Reading the BBC reports, Tunisia is not a bunch of blog- and tweet-happy néo-démocrates. In fact, things French in Tunisia are being targeted in today’s riots. Prisons are burning, as well. We don’t yet know who the real president of Tunisia is – two different claimants to that role have yet to resolve the situation. If they’re able to come to a peaceful arrangement, whoever becomes the undisputed president will have a tall order in trying to restore calm and security.

And all this in a nation that Western leaders didn’t have on their lists of evil nations. Ben Ali was our dictator, after all. We could do business with him. We weren’t deliberately trying to undermine his regime, as far as I know…

But down it went. Obama and Hilary Clinton are quick to condemn Tunisia now, after its West-friendly dictator has fallen, but where was their stern disapproval before all this? Are they going to now step up their criticisms of other dictators that the US has helped prop up over the years?

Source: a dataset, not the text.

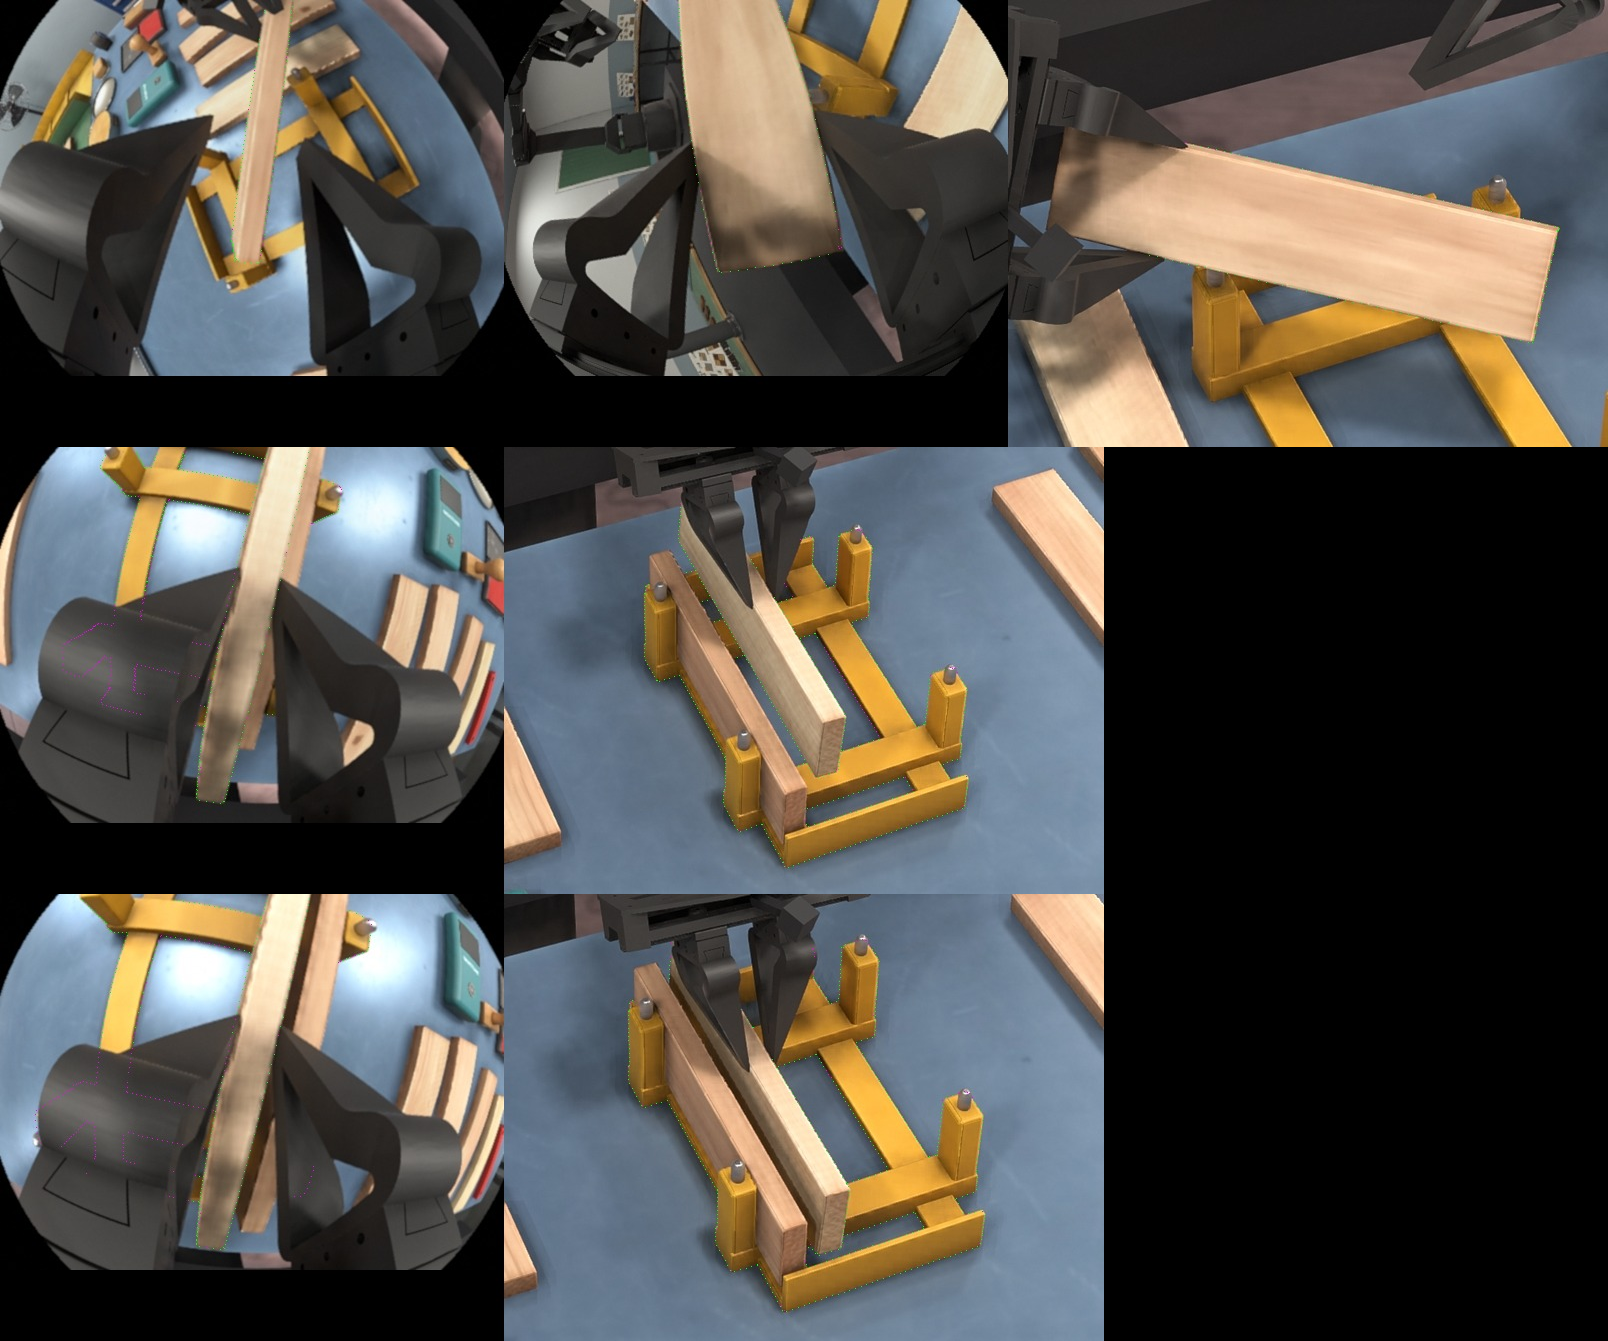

More to the point, are those dictators going to wait for the US to start criticizing them? If I were in charge of a US-friendly nation, I’d be on the phone to Iran, China, and Russia right now to find out how to better oppress my people. I’d have to assume I’d need to do things to keep the domestic situation in order right now that my buddies in Brussels and Washington are going to strongly disapprove of.

I know whoever has the backing of Tunisia’s army will embark on a program of busting heads that get in the way of law and order. He’ll have to, or he won’t be able to rule. People are not going to like what will happen next in Tunisia, and Twitter and Facebook won’t forestall the bloodshed.

I see questions of “will this happen again?” Probably. The world’s in a mess. But what happens in the West when we start to feel like we’re being spammed with images, videos, and status updates from hordes of rebelling masses?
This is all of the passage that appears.